Cuando se inscribió para la primera edición del Hackathon – el Hackathon MIT Media Lab –, la diseñadora Isa Almeida aún no imaginaba cuánto la maratón de prototipado cambiaría su vida. Isa tuvo su proyecto seleccionado en el Hackathon y pasó seis meses prototipando en el Media Lab del Instituto de Tecnología de Massachusetts (MIT). Ella, que siempre hizo diseño con el objetivo de encontrar soluciones, adquirió, a partir de esta experiencia, una nueva forma de enfrentar desafíos y problemas con el uso de la tecnología.

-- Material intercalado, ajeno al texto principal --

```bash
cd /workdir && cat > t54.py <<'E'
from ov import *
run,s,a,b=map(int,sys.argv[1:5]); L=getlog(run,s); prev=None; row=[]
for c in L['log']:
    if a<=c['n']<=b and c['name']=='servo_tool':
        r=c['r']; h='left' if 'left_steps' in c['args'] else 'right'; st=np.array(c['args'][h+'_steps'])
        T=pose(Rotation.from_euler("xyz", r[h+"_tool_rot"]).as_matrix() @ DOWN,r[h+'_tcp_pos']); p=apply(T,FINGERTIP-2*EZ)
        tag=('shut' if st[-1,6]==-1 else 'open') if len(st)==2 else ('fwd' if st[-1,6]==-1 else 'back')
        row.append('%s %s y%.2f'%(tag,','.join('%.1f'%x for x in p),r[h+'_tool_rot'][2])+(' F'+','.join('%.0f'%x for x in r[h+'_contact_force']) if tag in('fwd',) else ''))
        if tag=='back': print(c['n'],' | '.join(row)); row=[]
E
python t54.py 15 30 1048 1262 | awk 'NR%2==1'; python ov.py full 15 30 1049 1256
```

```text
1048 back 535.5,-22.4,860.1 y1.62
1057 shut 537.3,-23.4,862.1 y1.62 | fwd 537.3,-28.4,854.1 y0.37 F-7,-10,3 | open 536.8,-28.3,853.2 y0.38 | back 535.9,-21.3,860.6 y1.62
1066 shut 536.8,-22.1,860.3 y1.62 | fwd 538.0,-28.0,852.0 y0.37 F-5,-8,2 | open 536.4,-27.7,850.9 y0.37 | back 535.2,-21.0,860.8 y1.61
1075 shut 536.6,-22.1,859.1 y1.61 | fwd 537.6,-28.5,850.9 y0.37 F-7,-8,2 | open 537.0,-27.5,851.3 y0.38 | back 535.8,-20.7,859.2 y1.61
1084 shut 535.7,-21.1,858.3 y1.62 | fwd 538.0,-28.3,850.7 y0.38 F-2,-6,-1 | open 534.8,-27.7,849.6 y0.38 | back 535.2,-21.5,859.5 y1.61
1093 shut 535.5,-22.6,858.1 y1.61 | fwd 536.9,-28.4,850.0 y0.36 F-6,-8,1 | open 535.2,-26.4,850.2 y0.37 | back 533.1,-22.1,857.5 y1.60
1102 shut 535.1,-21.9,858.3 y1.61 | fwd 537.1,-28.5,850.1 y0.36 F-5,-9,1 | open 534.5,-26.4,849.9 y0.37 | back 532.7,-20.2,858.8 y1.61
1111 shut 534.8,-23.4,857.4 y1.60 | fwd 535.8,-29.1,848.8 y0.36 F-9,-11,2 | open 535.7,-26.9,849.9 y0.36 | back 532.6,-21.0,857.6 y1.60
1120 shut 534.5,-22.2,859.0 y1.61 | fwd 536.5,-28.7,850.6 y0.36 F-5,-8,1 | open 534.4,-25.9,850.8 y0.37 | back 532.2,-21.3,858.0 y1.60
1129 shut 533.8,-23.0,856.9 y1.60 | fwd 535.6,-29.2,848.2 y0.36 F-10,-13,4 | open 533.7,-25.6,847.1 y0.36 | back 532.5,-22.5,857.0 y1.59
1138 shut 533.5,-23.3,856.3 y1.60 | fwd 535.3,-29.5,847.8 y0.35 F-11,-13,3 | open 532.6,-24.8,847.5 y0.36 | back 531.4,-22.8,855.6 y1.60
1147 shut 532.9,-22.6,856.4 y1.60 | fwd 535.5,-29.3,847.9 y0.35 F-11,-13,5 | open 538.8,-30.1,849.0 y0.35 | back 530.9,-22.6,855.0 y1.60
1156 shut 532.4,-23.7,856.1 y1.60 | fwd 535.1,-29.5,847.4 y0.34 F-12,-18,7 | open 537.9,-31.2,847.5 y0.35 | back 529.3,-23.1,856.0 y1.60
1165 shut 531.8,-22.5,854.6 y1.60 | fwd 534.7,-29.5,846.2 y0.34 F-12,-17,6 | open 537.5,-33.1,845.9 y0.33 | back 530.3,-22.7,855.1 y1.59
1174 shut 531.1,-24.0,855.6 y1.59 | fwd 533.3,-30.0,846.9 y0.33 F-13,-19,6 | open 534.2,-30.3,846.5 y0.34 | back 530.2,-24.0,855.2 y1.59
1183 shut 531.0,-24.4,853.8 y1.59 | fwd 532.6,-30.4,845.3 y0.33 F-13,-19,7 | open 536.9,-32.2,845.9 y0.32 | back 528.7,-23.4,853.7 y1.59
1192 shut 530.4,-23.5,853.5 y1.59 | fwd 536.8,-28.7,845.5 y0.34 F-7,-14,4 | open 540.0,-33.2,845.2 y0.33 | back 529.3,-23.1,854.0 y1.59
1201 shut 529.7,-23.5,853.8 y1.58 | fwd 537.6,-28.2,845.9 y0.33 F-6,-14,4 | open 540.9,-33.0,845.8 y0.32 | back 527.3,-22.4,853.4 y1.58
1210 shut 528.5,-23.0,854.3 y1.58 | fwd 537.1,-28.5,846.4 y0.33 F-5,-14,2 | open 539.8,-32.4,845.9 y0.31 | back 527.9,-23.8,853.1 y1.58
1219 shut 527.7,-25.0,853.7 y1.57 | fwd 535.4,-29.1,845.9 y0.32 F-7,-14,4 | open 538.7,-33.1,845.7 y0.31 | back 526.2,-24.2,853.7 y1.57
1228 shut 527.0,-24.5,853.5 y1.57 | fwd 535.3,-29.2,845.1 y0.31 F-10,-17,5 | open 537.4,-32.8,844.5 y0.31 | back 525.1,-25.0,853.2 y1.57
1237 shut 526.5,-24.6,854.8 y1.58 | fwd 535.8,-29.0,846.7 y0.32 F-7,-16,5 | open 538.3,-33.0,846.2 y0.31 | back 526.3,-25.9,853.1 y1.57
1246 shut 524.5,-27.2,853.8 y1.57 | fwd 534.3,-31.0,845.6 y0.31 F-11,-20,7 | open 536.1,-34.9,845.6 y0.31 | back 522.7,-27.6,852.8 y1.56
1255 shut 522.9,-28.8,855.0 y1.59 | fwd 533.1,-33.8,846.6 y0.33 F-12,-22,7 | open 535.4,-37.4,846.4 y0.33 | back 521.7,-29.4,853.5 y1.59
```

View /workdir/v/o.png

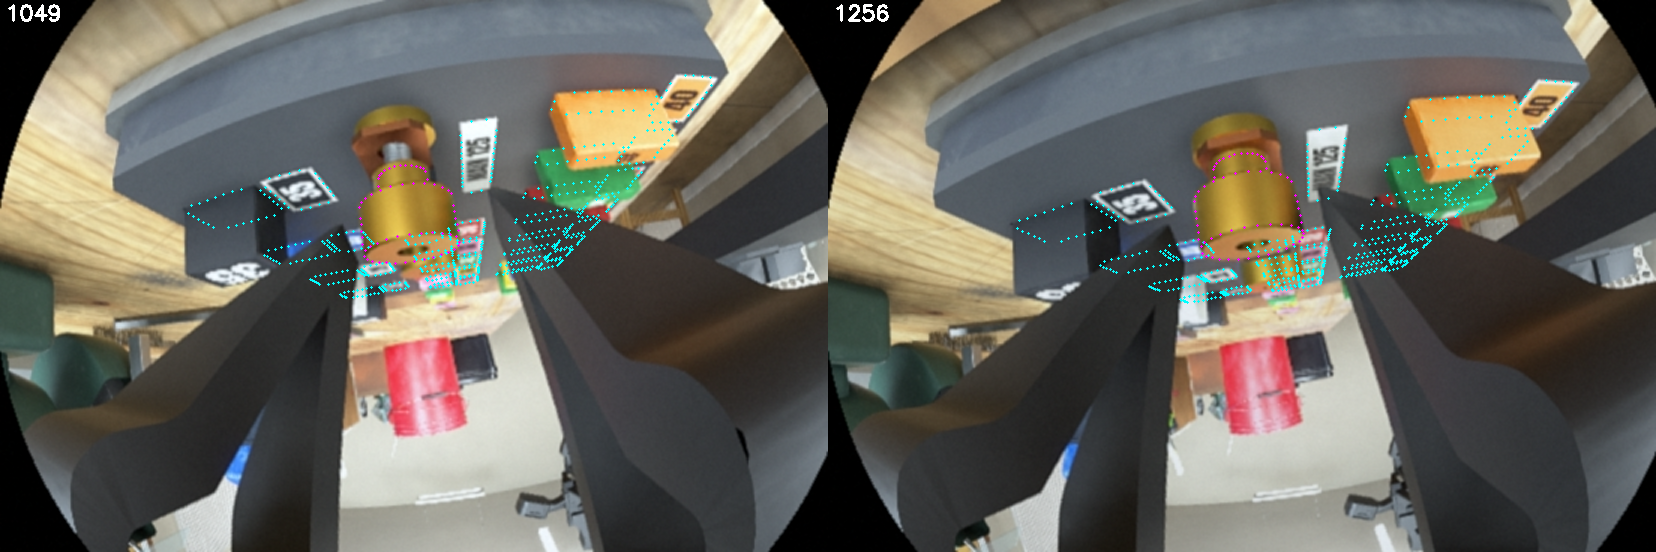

La diseñadora afirma que la propuesta del Hackathon era todo lo que ella quería: comprensión del proceso a través de los ojos del usuario. Para ella, describir todas las sensaciones que tuvo durante el proceso es una tarea muy difícil. “Cuando llegamos para la inmersión, con los consultores, estábamos muy emocionadas. Teníamos varias ideas en la cabeza. Entonces nos pusieron en grupos diferentes y entramos en pánico. ¿Cómo sería con nuevas personas y proyectos?”, recuerda.
Sobre la experiencia en el MIT, Isa cuenta que fue como si siempre estuviera dentro de una nube de ideas. “No puedes y ni quieres salir de esta nube. Las ideas aparecen todo el tiempo”, explica. Ella conocía la institución solo por libros y revistas, pero lo que encontró en el Media Lab superó incluso sus más altas expectativas. “No fue la estructura del MIT lo que me intimidó, sino la calidad de las personas, el profesionalismo, el compromiso con el trabajo, la voluntad de crecer y estar cerca de personas que creían que podían cambiar el mundo. Y están cambiando el mundo. Para mí, eso fue sensacional”, celebra. Ella aún afirma que pensaba que este tipo de cosas no eran para ella, pero hoy cree que es para todo el mundo. “Todo el mundo que tiene interés y curiosidad”, completa.
La experiencia también cambió la visión que la diseñadora tenía de Natura. “Cuando vimos a Natura incorporando innovación y tecnología en el producto, preocupada por la comprensión del usuario y participando de esta explosión cultural y revolución tecnológica que ocurre hoy, en el universo maker, comenzamos a tener otra percepción de la marca”, declara.
Karen Assanome, colaboradora de Natura desde hace seis años, también participó de la maratón y cree que este fue el mejor evento en el que ha participado en la empresa. El objetivo de la experiencia era contribuir con la idea de traer una nueva experiencia para el consumidor de Natura. Para ella, el punto más importante, antes de la construcción de las ideas, fue el calentamiento que Natura preparó. “Todas las inspiraciones y charlas fueron excelentes para calentar los motores y estimularnos a poner manos a la obra”, evalúa.
Según Karen, lo que más despertó su deseo de participar en el Hackathon fue la propuesta de ampliar la experiencia del consumidor conectando cosméticos y tecnología y su curiosidad particular en el área de innovación tecnológica. “Esta esencia trae un significado diferente para los productos”, afirma.
La experiencia también trajo una convivencia con universos, personas, experticias y culturas diferentes. Una carga que no se pierde y que, según Karen, terminó siendo, al final de cuentas, “un gran regalo proporcionado por Natura”.